Background: Craniopharyngiomas are epithelial tumors of the suprasellar region, unanimously defined as benign. Despite the benign histological aspect and apparent gross total resection achieved in a proportion of cases, recurrence rate remains about 30% at 10 years. The role of 7 pathological factors as predictors of recurrence and clinical outcome in craniopharyngioma patients is controversial, as well as the prognostic role of the evaluation of proliferation potential.
Material and methods: In the present study, the proliferation potential of 37 craniopharyngiomas was investigated by analyzing the pattern of Ki-67-MIBI immunoreactivity; the data have been analyzed in relation to age of the patient, histologic type (adamantinomatous/squamous papillary), microscopic and cytochemical features.
Results: Craniopharyngiomas operated in adults have a higher MIB-1-LI than those of children; the epithelial cells abutting the stromal cysts are engaged in the cell cycle, while this is not the case for the cells abutting the nervous tissue; MIB-1-LIs of adamantinomatous craniopharyngiomas are not different from those of squamous papillary craniopharyngiomas, the localization of MIB-1-positive nuclei is different in the 2 craniopharyngioma types, non-epithelial cells proliferate in the stromal component of craniopharyngiomas.

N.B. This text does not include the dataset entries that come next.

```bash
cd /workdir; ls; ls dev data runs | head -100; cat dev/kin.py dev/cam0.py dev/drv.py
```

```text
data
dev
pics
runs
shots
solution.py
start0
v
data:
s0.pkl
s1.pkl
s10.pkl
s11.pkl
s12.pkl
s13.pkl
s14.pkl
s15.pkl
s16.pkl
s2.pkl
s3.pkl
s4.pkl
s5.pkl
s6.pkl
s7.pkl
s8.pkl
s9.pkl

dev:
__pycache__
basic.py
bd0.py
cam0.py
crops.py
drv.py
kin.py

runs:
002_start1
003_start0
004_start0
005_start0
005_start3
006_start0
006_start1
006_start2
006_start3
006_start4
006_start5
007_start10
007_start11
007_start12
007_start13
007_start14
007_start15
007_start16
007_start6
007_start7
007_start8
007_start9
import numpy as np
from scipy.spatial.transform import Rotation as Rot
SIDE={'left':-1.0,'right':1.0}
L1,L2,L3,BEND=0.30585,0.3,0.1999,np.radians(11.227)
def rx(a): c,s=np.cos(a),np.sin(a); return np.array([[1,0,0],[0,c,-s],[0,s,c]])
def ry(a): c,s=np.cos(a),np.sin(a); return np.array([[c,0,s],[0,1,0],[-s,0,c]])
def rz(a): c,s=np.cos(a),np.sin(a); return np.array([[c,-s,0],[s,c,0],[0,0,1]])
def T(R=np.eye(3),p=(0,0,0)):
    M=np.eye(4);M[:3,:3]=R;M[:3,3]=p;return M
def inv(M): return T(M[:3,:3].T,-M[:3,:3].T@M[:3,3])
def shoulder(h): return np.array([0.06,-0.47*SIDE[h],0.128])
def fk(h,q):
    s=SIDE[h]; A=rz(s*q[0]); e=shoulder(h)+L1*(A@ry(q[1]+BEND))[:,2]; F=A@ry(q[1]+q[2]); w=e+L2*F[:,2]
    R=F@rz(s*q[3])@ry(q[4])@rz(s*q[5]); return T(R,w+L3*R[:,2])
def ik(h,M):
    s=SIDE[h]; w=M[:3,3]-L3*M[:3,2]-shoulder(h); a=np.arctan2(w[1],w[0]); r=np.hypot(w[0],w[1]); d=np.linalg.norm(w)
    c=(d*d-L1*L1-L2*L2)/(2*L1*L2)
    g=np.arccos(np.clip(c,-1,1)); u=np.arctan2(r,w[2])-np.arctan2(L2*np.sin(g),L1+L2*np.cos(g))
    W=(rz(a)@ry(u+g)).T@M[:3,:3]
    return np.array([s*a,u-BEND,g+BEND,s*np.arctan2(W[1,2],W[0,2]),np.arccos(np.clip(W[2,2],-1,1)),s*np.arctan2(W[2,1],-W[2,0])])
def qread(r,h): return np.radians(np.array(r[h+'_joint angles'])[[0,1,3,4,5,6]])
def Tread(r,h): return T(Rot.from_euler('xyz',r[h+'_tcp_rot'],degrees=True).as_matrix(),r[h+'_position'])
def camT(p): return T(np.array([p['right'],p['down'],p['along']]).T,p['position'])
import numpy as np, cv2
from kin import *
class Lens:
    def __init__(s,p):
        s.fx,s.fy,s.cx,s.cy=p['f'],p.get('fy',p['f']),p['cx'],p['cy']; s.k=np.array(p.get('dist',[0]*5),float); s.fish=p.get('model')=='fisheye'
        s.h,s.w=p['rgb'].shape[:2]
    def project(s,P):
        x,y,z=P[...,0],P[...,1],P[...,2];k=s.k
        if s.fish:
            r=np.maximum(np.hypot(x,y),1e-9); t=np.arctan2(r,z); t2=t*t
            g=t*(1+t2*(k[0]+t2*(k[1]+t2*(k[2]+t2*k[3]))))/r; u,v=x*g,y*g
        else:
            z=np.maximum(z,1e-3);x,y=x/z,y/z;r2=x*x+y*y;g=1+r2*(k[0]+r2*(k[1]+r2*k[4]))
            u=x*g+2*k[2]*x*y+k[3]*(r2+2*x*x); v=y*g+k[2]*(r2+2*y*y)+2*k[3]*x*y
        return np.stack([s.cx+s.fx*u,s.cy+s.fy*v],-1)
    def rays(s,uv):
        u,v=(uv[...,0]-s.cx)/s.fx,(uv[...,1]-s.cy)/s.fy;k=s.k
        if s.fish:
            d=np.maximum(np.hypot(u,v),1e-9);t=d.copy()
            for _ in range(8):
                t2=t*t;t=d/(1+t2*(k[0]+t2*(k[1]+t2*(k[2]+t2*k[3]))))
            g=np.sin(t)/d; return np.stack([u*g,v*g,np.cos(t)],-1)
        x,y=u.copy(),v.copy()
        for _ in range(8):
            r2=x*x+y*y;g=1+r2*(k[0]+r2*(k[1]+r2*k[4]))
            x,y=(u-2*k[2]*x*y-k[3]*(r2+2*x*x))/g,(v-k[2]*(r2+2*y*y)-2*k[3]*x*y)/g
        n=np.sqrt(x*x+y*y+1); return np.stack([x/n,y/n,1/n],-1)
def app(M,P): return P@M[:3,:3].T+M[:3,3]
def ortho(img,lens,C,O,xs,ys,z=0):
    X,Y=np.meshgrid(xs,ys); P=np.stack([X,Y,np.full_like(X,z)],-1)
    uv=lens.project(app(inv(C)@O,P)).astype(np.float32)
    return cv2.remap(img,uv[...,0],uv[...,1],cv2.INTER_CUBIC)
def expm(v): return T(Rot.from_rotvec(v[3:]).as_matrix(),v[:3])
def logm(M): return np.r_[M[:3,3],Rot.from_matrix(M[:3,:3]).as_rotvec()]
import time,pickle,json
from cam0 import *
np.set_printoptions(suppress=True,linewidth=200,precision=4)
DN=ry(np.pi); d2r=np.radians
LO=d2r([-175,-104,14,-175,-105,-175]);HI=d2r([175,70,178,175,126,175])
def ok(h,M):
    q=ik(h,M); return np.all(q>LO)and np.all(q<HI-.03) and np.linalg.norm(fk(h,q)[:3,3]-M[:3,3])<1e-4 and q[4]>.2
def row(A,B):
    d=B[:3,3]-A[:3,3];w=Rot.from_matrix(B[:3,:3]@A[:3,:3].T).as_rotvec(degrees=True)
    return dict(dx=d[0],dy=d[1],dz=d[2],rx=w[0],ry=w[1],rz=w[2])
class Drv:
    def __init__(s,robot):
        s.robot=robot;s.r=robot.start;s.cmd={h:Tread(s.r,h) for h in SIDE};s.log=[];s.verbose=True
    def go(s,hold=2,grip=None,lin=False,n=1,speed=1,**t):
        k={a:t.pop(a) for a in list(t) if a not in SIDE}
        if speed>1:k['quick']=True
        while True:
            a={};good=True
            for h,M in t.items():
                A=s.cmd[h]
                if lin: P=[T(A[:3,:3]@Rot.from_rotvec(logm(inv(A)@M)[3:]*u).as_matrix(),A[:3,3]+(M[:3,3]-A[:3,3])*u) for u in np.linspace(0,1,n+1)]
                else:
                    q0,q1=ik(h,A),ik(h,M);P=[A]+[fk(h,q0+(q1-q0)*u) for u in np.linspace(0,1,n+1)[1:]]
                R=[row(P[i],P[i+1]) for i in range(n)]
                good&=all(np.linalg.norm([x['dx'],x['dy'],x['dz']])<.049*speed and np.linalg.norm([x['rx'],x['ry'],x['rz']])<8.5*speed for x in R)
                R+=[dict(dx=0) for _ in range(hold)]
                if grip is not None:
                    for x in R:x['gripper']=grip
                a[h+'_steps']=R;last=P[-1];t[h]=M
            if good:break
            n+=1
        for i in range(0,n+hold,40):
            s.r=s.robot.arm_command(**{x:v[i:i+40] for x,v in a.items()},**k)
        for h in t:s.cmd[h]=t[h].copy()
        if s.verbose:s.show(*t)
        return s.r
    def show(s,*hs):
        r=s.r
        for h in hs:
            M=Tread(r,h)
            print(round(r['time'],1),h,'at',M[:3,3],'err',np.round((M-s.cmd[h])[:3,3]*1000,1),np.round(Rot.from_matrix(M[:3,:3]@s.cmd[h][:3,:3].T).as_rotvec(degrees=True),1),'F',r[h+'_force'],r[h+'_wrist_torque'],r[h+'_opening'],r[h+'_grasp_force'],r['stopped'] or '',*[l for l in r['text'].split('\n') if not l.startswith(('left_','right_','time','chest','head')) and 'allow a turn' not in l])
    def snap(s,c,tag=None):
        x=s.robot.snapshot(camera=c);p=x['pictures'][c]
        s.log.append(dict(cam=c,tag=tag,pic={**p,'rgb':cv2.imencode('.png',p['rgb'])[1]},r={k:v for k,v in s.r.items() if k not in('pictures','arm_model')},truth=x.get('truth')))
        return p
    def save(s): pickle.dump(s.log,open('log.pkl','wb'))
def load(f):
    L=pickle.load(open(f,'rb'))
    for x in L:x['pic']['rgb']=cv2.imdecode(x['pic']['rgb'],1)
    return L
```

Conclusions: By analyzing these data while considering all available information on the efficacy of surgery and radiotherapy, the proliferation potential of craniopharyngiomas, when evaluated by MIB-1, has no role in the outcome. The very low MIB-1-LI of the intracerebral tumor growth indicates that uncompletely resected tumor remnants do not represent an active starting point of recurrence.